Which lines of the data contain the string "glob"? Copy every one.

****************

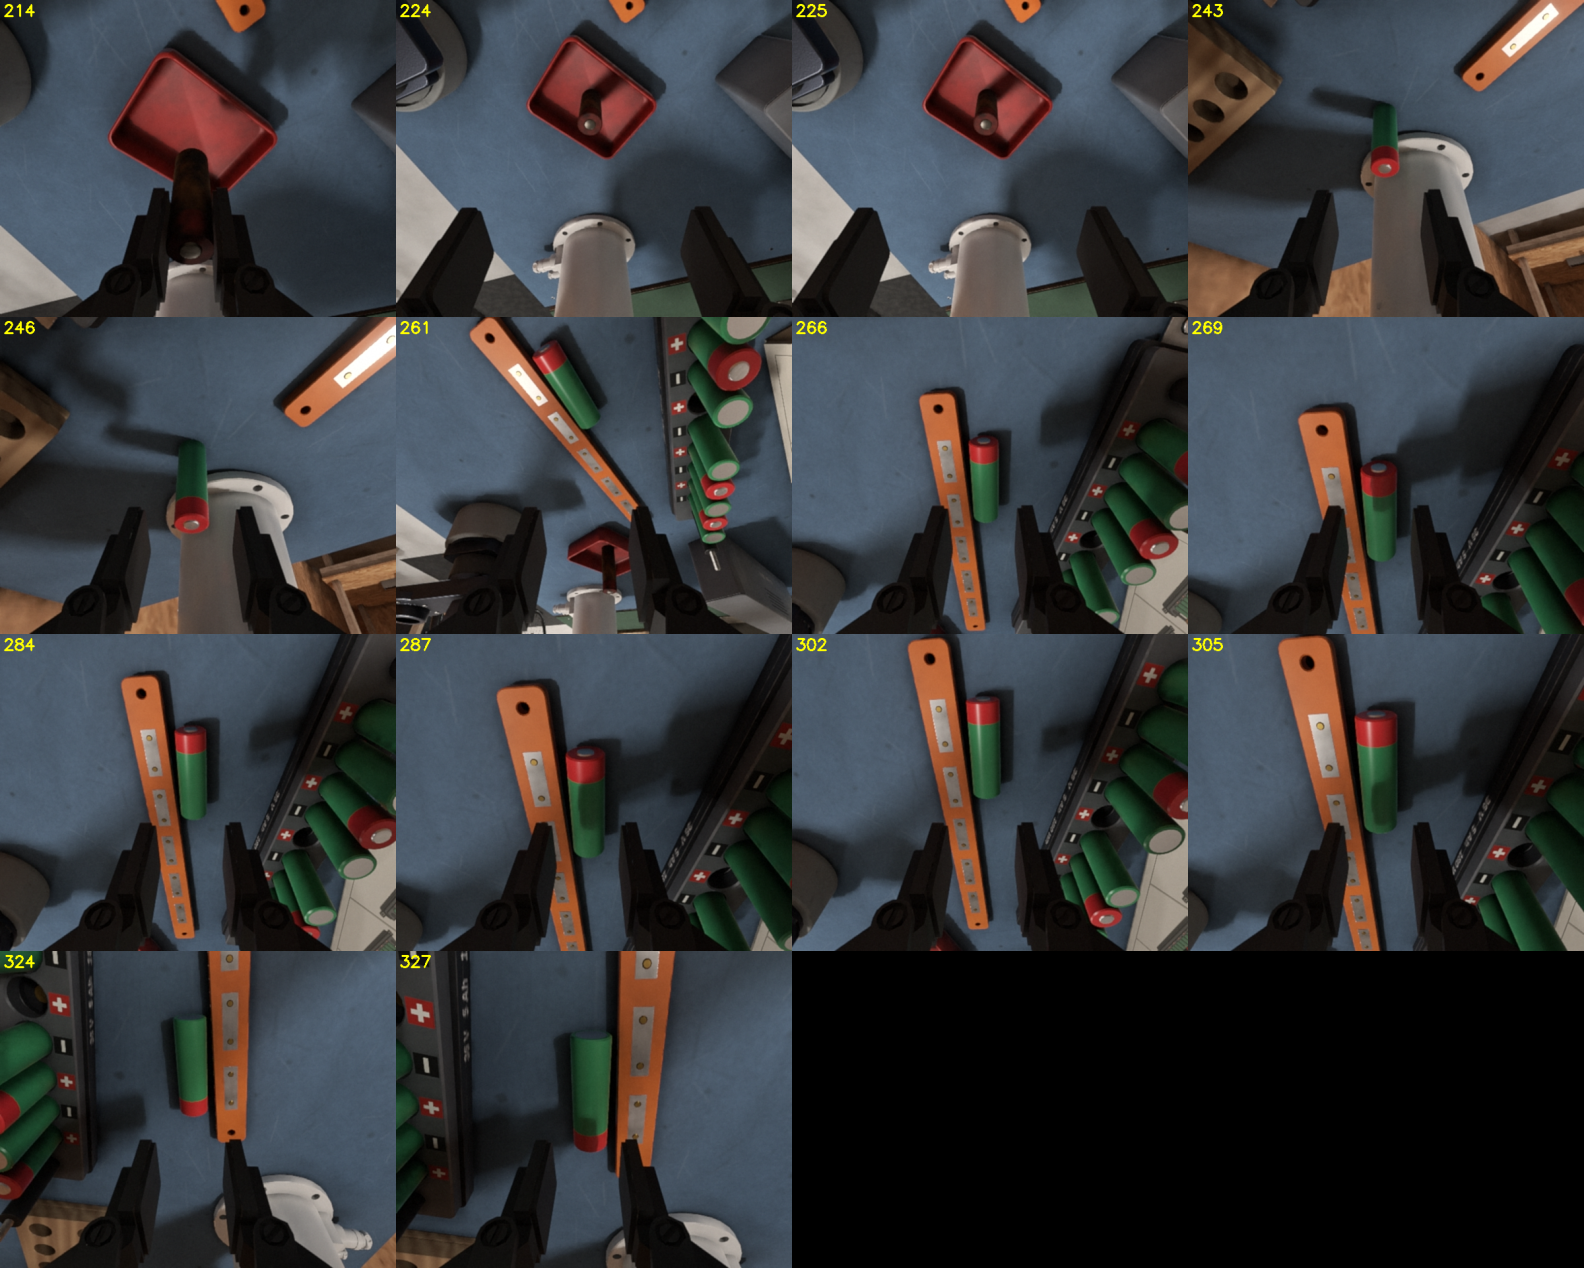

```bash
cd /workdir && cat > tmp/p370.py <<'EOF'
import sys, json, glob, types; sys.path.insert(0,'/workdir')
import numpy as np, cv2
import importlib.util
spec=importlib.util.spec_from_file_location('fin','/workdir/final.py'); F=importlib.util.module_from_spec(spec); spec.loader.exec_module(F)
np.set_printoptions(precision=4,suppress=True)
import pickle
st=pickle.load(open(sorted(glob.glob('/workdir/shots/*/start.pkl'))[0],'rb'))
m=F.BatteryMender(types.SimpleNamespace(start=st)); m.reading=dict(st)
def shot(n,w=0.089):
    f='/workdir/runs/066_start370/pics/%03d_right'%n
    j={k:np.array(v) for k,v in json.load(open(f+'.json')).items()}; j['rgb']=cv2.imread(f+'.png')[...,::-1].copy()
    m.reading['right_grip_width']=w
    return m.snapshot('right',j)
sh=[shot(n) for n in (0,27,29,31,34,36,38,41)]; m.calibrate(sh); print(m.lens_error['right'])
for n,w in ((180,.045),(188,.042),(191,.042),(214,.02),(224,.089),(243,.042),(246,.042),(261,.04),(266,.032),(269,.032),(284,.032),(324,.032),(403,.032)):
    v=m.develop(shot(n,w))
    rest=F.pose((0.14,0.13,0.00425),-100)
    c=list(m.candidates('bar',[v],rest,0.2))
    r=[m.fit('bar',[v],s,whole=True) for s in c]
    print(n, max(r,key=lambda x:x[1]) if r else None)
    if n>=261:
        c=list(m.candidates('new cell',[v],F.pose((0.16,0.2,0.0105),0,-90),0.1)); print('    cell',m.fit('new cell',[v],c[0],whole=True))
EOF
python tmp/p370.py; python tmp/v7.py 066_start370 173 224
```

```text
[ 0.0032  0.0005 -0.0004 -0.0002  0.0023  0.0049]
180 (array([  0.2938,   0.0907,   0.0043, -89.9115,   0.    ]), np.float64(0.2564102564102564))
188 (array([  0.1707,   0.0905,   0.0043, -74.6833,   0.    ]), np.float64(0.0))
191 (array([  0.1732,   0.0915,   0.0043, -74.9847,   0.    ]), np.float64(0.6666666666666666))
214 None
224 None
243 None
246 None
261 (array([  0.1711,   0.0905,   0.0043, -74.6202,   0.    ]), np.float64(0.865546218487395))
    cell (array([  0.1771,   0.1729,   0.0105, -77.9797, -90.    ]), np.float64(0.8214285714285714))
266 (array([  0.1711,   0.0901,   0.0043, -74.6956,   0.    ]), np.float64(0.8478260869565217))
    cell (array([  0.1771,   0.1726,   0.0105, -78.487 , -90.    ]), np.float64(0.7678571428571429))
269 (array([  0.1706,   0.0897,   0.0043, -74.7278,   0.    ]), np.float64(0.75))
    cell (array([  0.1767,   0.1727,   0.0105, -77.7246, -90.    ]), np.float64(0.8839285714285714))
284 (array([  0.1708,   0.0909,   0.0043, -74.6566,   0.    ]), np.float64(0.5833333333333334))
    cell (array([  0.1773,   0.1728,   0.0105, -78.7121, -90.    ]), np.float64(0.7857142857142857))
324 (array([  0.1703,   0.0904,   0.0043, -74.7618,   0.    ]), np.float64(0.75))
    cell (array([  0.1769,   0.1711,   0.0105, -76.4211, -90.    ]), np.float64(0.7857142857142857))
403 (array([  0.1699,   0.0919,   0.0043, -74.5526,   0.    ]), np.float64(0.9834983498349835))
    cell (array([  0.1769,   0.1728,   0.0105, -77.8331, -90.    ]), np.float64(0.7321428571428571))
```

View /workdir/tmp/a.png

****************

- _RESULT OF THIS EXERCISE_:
import sys, json, glob, types; sys.path.insert(0,'/workdir')
st=pickle.load(open(sorted(glob.glob('/workdir/shots/*/start.pkl'))[0],'rb'))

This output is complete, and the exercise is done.